Quinn's signature piece in the art world is Self (1991, recast 1996), a sculpture of the artist's head made from 4.5 litres (9.5 US pints) of his own frozen blood taken from his body over a period of five months.

Self, like many other pieces by the YBAs, was bought by Charles Saatchi (in 1991 for a reputed £13,000). The press reported in 2002 that the sculpture had been destroyed by builders employed to expand the kitchen for Saatchi's partner, the celebrity chef Nigella Lawson, when they unplugged the freezer in which it was being stored (it has to be kept at -12C/10F). This would seem to have been unfounded, however, as the piece was exhibited intact by Saatchi when he opened his new gallery in London in 2003. In April, 2005, Self was sold to a US collector £1.5m. [1]
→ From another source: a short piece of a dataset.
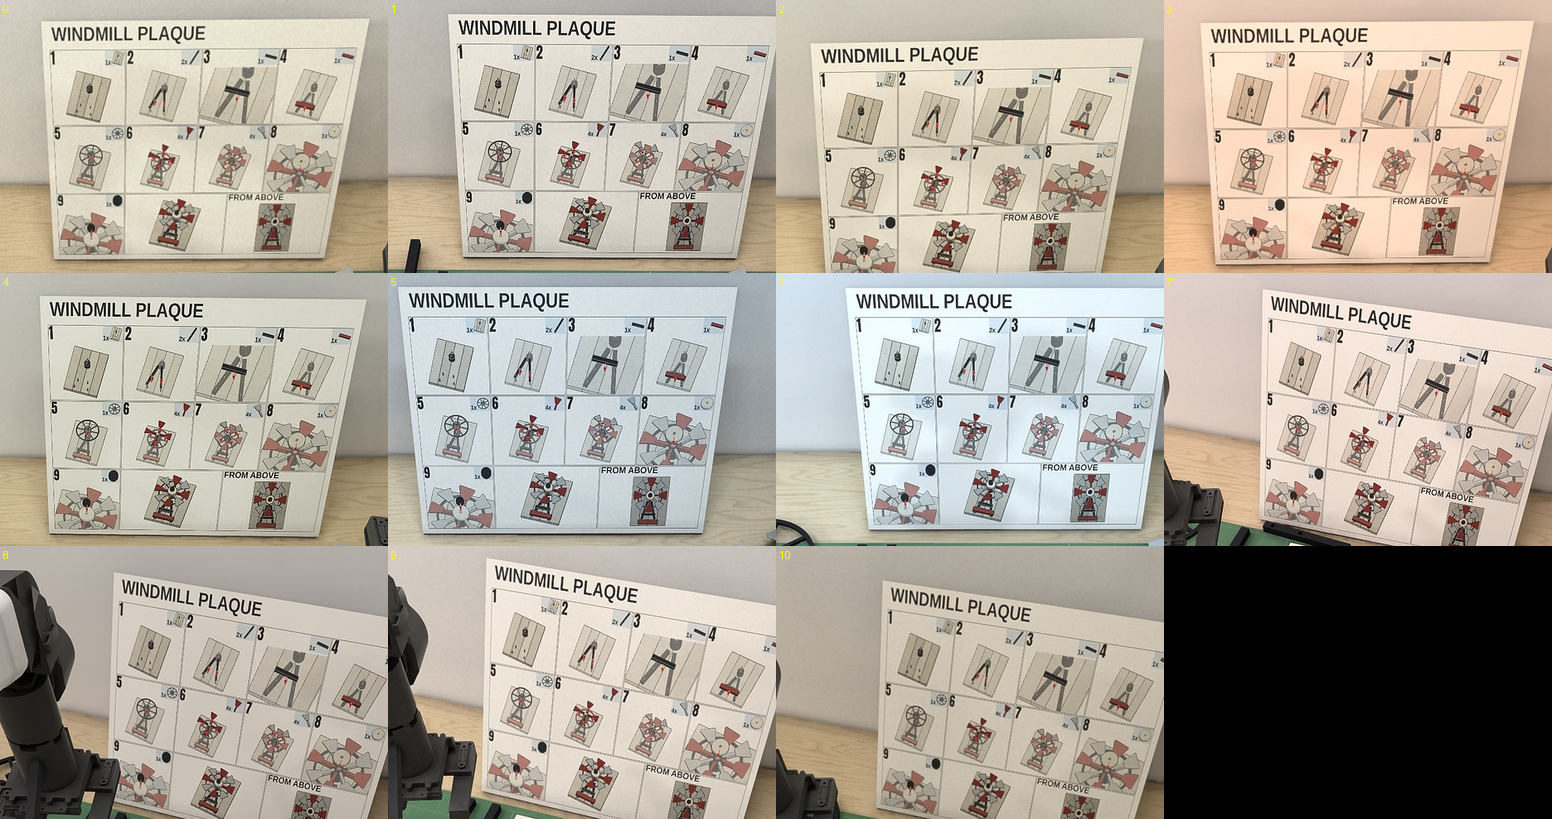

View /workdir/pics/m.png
As well as modelling himself, Quinn has made a series of sculptures of people either born with limbs missing or who have had them amputated. His portrait of John Sulston, who worked on the Human Genome Project, is in the National Portrait Gallery. It consists of bacteria containing Sulston's DNA in agar jelly.

Since 2005 Quinn has become known to the general public for his sculpture of Alison Lapper, which is on prominent display on a plinth in Trafalgar Square in front of the National Gallery.

In April 2006, Sphinx, a sculpture of Kate Moss by Quinn was revealed [2]. The sculpture shows Moss in a yoga position with her ankles and arms wrapped behind her ears.

He is married to author Georgia Byng and has two children.